Nineteen people – mostly Coptic Christians – were killed on Sunday after violence erupted during a protest in solidarity with Egypt's Copts, according to Agence France-Presse.
Egypt's ministry of health said that another 156 people were injured in the clashes between security forces and Copts, according to AFP.
State media reported on Sunday night that a curfew would be imposed in downtown Cairo from 2am to 7am, but did not specify for how many days.
Violence broke out following a march by hundreds of Egypt’s minority Coptic Christians, who were protesting the torching of a church in Upper Egypt last month.
Here's one report from AFP's correspondent:
Sixteen Copts were killed in the rampage which erupted during a demonstration in the Maspero district on the Nile, the correspondent said, after counting the bodies in a Coptic hospital.Amid scenes of mayhem at the hospital filled with grieving relatives, a priest named Daud told AFP at least five of those killed were mowed down by a speeding army vehicle.
Earlier on Sunday, Egypt's state-run Nile TV International reported that as many as 3 security officers were killed during the clashes between protesters and Egyptian security in downtown Cairo.
Witnesses told the Associated Press that protesters were attacked “by assailants firing pellets and throwing rocks” during the march.
The Associated Press reported earlier:
An Interior Ministry official at the scene told Associated Press that two people were killed in the riots on Sunday, but did not give details.
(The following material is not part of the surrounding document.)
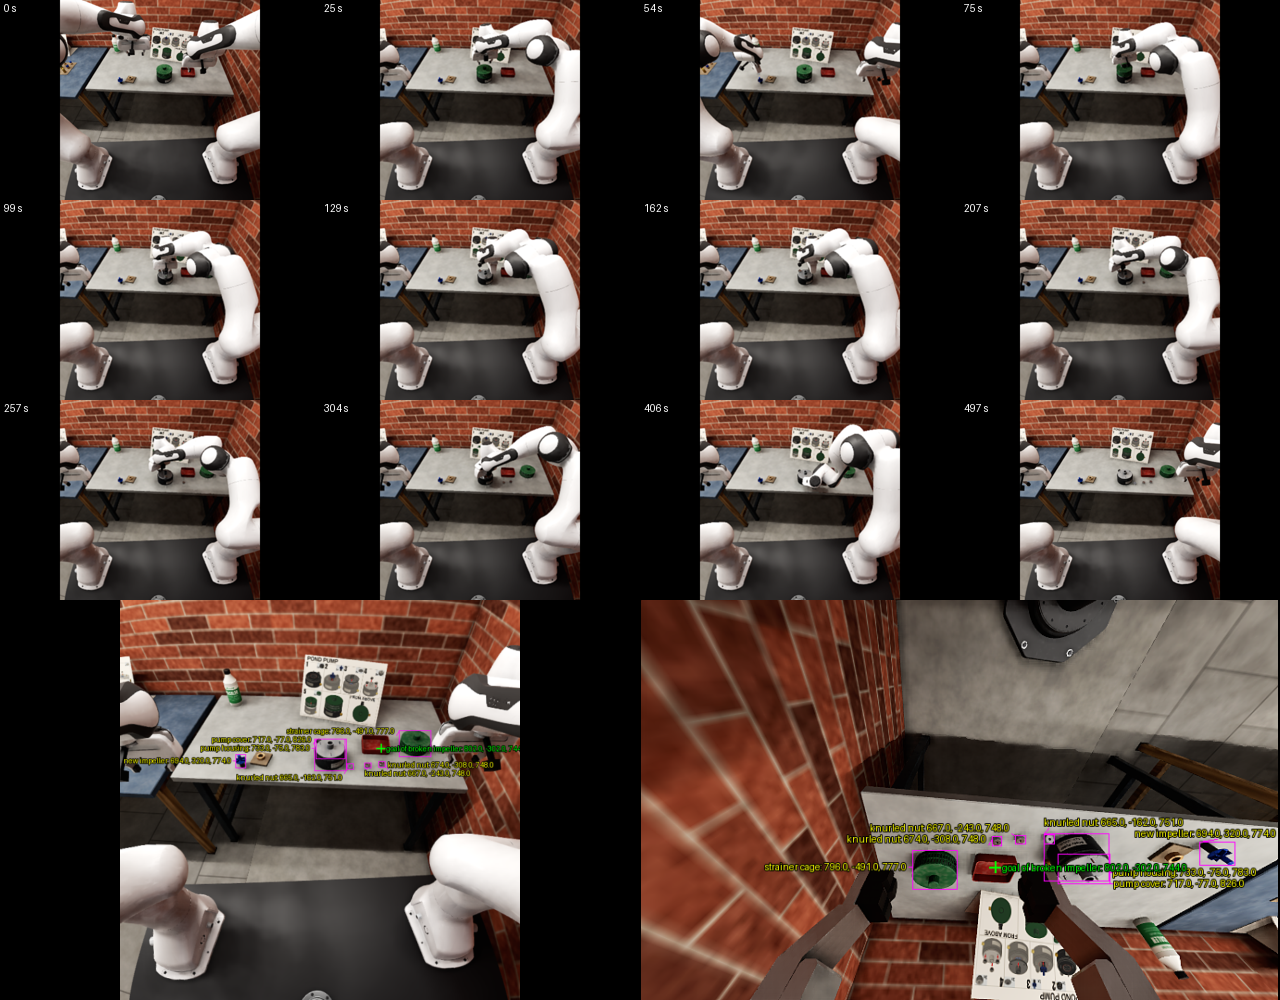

A number of military vehicles were set on fire and thick black smoke rose along the Nile outside the state television building.
More from GlobalPost in Cairo: Egyptian military forcibly quells Coptic Christian protest
Several eyewitnesses described a chaotic scene with at least one instance of a vehicle running over demonstrators.
“I saw peopl get run over and get shot. I also saw an old veiled woman get smacked with a baton like me by military police,” tweeted one eyewitness to Sunday’s clashes.
State television aired live images of burning vehicles outside its main broadcasting center on the Nile River on Sunday. Protesters and police could also be seen hurling rocks at each other.
Sporadic gunfire could be heard throughout central Cairo late on Sunday evening.